Les équations utilisées pour déterminer les flux sont à la fois simples et bien connues des spécialistes, mais le nombre de configurations nécessaires pour résoudre ces problèmes a néanmoins requis l’utilisation de gros calculateurs, en l’occurrence Ranger puis plus récemment Stampede, deux machines installées au TACC (Texas Advanced Computing Center). Pour mémoire, Stampede (8,52 Pflops) est aujourd’hui n° 6 au TOP500 et le plus gros cluster Xeon Phi américain. Pour commencer, plus d’un millier de calculs ont ainsi été “tournés”. L’objectif consistait à faire varier de façon très précise la vitesse d’écoulement des fluides et l’épaisseur, la hauteur et l’angulation des micro-piliers.
“Chaque calcul nous donne une transformation, et toutes ces transformations nous donnent une bibliothèque de transformations” commente Di Carlo. Grâce à elle, il est possible de créer une séquence de piliers capable de détourner les leucocytes vers les bords d’un canal pour les isoler, puis de les rediriger vers le centre, pour les capturer. Plus globalement, la capacité potentielle des piliers à améliorer les mélanges de fluides trouve des applications quasiment infinies, comme par exemple l’évacuation de chaleur lors de la fabrication d’un microprocesseur ou la maîtrise très fine du manufacturing aux échelles micro et nanométriques.
A terme, Di Carlo et Ganapathysubramanian aimeraient “crowd-sourcer” l’identification des flux les plus intéressants pour l’industrie. “Dès que la bibliothèque sera diffusable, pourquoi ne pas imaginer un jeu vidéo dans lequel le joueur devra produire un flux spécifique en sélectionnant différents piliers, en les empilant et en observant le résultat ?”
Ce genre de raisonnement atypique est un des traits distinctifs de Baskar Ganapathysubramanian. C’est ce qui l’a conduit, avec Manish Parashar, directeur du Rutgers Discovery Informatics Institute (RDI2), et Jaroslaw Zola, chercheur dans ce même institut, à mobiliser simultanément les ressources de dix calculateurs situés dans six centres HPC internationaux, dont celui de Castilla-La Mancha en Espagne.
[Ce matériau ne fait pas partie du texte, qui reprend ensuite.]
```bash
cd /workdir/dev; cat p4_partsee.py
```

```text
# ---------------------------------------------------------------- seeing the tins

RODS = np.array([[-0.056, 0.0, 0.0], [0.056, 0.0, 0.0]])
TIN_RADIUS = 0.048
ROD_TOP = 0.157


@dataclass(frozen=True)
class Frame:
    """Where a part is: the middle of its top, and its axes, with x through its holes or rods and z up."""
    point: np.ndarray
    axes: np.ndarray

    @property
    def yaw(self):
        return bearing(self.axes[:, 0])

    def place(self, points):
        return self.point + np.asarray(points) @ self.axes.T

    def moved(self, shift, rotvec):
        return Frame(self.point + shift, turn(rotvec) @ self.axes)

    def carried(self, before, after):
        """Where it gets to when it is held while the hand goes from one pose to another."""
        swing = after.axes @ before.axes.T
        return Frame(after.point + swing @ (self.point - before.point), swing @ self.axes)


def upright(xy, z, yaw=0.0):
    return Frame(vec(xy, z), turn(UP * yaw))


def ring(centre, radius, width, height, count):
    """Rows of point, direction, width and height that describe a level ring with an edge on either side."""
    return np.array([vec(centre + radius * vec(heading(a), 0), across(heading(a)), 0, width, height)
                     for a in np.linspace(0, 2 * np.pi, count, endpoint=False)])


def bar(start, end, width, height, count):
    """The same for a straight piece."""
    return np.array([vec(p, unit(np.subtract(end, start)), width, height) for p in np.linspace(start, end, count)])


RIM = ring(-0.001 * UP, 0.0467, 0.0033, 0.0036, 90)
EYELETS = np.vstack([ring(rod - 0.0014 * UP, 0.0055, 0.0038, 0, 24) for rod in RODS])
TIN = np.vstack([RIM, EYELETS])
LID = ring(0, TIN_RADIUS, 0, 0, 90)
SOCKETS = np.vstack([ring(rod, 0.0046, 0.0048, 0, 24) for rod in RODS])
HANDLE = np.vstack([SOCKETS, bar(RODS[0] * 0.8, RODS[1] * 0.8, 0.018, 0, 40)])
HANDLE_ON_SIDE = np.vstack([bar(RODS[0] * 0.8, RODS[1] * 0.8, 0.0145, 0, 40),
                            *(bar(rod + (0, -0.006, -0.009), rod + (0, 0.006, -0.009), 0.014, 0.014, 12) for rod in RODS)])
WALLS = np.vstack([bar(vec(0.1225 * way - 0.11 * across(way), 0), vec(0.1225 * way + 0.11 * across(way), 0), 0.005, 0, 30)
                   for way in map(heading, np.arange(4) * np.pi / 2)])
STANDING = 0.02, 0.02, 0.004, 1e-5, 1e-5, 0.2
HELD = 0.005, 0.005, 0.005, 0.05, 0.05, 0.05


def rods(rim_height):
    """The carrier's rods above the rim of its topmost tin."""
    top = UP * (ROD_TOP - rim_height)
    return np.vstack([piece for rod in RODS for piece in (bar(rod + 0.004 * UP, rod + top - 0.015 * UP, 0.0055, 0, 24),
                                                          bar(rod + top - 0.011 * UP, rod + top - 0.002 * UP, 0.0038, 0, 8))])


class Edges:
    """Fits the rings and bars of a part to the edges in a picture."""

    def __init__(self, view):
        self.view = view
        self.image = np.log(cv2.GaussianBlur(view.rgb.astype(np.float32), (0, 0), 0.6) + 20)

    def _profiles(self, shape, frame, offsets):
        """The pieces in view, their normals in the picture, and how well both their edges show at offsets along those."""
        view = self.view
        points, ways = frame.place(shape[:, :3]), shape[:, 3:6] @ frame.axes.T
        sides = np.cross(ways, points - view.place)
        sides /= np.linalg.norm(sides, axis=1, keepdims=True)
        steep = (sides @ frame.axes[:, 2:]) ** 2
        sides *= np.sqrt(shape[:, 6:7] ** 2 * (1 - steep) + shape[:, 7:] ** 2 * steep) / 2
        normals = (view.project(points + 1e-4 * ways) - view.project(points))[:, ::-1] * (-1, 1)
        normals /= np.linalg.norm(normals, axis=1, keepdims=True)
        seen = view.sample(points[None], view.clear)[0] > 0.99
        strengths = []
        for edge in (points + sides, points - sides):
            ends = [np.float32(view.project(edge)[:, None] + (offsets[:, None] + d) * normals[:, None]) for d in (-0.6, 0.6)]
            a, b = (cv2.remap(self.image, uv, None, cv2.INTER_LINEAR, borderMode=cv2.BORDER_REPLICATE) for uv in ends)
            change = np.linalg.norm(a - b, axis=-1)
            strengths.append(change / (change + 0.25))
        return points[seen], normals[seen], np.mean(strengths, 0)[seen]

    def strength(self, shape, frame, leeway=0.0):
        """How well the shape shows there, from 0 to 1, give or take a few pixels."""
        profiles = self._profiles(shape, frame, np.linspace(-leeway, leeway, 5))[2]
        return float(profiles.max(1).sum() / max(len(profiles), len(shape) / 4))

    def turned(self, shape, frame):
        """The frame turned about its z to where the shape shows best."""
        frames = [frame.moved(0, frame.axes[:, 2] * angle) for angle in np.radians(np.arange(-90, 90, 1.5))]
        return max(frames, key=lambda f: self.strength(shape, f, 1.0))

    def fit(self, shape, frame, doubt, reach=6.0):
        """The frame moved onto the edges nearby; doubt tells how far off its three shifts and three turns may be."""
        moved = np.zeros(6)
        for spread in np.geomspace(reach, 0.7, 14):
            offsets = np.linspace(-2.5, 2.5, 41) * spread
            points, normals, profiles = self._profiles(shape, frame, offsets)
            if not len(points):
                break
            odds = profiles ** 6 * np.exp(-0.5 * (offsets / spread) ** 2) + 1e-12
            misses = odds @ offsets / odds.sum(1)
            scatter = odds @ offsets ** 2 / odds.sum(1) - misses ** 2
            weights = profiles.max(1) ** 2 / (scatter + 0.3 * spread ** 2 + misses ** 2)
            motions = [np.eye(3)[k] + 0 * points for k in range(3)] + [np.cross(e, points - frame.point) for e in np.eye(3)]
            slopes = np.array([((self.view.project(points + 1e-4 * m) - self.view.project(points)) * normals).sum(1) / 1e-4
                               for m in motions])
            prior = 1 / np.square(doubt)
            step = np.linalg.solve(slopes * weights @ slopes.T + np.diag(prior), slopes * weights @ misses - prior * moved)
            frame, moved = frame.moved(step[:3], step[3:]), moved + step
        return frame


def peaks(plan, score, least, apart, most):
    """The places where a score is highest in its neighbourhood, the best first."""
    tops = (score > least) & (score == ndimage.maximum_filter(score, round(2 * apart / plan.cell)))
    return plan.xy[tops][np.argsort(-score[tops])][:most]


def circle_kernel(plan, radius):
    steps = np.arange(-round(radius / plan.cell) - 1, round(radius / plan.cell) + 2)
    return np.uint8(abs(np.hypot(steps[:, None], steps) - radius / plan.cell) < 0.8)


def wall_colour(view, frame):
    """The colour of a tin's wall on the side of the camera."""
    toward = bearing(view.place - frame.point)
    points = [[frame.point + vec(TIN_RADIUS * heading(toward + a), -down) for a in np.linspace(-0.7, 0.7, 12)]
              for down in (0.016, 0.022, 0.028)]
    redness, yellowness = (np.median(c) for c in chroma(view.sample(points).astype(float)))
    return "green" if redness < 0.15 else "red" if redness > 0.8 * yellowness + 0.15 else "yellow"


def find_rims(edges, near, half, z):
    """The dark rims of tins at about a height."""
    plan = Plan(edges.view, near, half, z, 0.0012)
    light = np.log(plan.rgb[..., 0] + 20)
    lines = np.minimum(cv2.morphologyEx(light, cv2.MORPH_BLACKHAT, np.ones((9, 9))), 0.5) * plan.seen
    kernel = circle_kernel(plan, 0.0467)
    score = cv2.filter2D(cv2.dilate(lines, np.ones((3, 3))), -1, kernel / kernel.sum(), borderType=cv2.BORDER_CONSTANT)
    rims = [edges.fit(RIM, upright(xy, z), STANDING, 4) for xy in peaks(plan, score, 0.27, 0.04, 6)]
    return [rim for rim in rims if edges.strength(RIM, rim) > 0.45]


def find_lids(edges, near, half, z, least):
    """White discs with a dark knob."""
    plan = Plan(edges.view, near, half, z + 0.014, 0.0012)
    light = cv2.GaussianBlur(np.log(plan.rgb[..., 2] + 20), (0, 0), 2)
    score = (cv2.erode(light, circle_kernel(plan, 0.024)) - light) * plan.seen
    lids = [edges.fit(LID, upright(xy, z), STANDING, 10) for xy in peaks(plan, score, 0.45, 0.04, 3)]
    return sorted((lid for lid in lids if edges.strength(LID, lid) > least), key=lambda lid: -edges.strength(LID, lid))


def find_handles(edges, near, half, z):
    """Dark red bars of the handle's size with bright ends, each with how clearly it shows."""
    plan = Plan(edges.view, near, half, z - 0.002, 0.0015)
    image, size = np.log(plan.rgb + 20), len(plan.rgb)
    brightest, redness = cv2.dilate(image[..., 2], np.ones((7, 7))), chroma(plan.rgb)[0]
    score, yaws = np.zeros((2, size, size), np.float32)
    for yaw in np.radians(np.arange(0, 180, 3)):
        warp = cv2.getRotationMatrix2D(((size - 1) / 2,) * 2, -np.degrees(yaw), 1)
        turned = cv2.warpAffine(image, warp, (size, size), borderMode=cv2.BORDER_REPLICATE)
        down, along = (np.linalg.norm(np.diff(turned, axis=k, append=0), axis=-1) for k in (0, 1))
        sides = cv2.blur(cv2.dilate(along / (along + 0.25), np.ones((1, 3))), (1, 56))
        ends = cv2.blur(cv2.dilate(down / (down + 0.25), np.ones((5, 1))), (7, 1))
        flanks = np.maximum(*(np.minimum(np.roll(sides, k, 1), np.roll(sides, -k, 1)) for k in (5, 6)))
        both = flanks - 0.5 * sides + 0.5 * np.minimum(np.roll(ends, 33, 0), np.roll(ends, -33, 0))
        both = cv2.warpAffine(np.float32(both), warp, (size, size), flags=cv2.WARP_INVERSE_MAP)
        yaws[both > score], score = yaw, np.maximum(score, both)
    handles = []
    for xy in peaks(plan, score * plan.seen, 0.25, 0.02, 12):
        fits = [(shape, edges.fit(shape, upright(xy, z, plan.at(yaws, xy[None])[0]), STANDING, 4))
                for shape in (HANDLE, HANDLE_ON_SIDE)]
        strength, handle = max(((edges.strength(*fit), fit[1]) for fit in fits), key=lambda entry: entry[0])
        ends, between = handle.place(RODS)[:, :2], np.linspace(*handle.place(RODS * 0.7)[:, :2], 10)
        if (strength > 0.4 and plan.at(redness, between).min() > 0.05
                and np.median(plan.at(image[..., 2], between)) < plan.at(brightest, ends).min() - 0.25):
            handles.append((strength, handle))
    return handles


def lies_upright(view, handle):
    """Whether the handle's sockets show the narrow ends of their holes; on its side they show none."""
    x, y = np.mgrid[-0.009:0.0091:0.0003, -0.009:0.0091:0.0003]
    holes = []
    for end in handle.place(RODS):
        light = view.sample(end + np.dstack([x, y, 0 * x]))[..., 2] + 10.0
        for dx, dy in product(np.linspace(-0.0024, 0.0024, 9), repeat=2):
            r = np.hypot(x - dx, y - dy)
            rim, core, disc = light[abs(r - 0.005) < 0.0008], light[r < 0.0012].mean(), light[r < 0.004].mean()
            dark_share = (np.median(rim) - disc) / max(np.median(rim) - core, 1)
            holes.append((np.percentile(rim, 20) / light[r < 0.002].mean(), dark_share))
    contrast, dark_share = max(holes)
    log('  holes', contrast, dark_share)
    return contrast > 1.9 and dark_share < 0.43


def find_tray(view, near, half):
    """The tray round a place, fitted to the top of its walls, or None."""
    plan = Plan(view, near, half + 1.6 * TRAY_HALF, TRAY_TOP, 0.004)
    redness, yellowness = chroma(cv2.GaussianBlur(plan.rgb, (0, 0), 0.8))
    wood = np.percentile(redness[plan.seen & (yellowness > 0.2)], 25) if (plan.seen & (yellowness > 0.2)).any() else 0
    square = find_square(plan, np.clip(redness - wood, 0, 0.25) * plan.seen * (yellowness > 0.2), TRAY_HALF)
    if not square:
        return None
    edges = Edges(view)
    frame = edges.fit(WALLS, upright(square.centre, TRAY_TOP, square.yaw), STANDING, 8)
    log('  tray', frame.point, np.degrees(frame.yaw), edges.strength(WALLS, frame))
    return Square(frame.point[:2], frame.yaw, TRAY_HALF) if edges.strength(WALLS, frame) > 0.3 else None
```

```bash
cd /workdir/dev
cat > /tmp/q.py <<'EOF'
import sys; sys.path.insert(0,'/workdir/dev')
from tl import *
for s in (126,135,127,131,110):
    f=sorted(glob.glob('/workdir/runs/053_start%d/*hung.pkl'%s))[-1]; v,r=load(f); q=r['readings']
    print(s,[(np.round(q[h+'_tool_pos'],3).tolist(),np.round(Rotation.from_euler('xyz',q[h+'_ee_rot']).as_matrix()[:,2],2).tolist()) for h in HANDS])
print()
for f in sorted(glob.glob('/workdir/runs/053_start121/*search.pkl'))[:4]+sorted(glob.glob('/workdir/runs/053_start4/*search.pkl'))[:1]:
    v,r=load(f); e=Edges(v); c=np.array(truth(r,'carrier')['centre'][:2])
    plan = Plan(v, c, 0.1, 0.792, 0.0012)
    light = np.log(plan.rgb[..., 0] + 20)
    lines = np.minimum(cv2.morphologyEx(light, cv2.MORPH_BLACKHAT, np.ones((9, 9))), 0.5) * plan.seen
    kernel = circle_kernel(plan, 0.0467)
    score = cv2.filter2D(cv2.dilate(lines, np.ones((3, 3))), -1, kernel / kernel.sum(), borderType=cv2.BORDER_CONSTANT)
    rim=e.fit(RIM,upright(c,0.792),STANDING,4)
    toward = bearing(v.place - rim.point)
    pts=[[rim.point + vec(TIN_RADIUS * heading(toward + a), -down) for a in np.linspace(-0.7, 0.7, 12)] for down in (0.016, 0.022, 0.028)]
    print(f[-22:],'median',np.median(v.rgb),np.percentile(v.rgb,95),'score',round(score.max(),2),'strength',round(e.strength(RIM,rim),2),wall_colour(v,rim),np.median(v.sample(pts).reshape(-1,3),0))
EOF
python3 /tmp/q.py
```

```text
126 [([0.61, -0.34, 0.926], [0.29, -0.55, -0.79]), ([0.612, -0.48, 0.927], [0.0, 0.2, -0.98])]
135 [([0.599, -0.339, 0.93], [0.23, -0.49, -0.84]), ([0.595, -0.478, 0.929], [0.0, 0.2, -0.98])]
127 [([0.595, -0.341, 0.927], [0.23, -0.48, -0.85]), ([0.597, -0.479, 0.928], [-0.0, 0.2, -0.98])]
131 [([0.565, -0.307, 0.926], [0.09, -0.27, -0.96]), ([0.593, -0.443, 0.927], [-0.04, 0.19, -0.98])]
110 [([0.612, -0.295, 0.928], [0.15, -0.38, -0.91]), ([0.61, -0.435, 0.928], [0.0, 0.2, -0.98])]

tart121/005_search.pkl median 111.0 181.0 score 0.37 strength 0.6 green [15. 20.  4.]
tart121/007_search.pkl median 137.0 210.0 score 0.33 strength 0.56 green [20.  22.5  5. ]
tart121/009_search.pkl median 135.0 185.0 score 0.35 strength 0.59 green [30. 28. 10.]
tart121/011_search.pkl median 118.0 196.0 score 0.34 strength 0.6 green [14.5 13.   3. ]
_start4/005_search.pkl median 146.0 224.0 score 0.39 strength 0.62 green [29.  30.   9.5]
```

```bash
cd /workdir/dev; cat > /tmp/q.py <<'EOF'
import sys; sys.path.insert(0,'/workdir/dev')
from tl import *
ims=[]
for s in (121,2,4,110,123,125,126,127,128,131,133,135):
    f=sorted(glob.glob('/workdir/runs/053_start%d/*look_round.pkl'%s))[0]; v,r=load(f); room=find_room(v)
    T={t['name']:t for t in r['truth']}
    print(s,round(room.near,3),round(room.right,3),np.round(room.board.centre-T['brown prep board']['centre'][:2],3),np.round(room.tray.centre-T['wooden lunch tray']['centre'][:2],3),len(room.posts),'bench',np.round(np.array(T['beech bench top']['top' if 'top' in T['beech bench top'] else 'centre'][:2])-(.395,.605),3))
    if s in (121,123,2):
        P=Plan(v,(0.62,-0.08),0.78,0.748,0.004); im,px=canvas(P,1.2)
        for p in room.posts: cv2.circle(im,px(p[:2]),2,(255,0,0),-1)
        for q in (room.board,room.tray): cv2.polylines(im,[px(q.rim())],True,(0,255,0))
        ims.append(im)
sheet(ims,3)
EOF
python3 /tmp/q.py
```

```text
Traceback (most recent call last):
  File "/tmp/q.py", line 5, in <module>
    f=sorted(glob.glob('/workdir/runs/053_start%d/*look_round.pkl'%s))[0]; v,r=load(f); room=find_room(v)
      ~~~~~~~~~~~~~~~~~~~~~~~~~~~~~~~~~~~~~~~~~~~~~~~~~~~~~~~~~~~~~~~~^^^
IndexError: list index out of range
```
Toujours, bien sûr, pour étendre le champs de ses simulations et enrichir la bibliothèque de transformations. Cette fois, plus de 12 800 modèles MPI ont été testés, soit environ 2,8 millions d’heures/cœur sur 16 jours, pour un volume de résultats dépassant les 400 Go.
Les premiers résultats sont mis à la disposition du “public” sur le site Web de CometCloud – qui souligne à ce propos la facilité avec laquelle cette équipe restreinte a pu profiter de ressources de calcul hétérogènes et distribuées pour résoudre des problèmes computationnels de grande envergure. Une publication plus élaborée est par ailleurs en cours de rédaction.
“Cette expérience nous a également permis d’explorer un nouveau paradigme pour la réalisation de recherches computationnelles, et de démontrer que ce paradigme est utilisable avec différents applicatifs. La plupart des codes ayant un workflow similaire, il pourrait en découler un modèle permettant aux scientifiques de ne pas se disperser dans les moyens dont ils disposent. Le schéma que nous avons utilisé peut ainsi être reproduit pour donner accès à de grosses ressources informatiques dans un très large éventail de champs d’application” conclut Ganapathysubramanian pour élargir un peu le sujet.
Son objectif de création d’une bibliothèque de flux microfluidiques – une ressource partagée et “libre” comme le sont aujourd’hui les premières bibliothèques d’impression en 3D – est donc en bonne voie de réalisation. Il est clair que de nombreuses simulations restent à exécuter avant qu’elle n’atteigne un degré minimal de complétude mais, d’ores et déjà, la mise en application des premiers résultats ouvre d’importantes possibilités applicatives dans les domaines de l’industrie, de la science et de la médecine.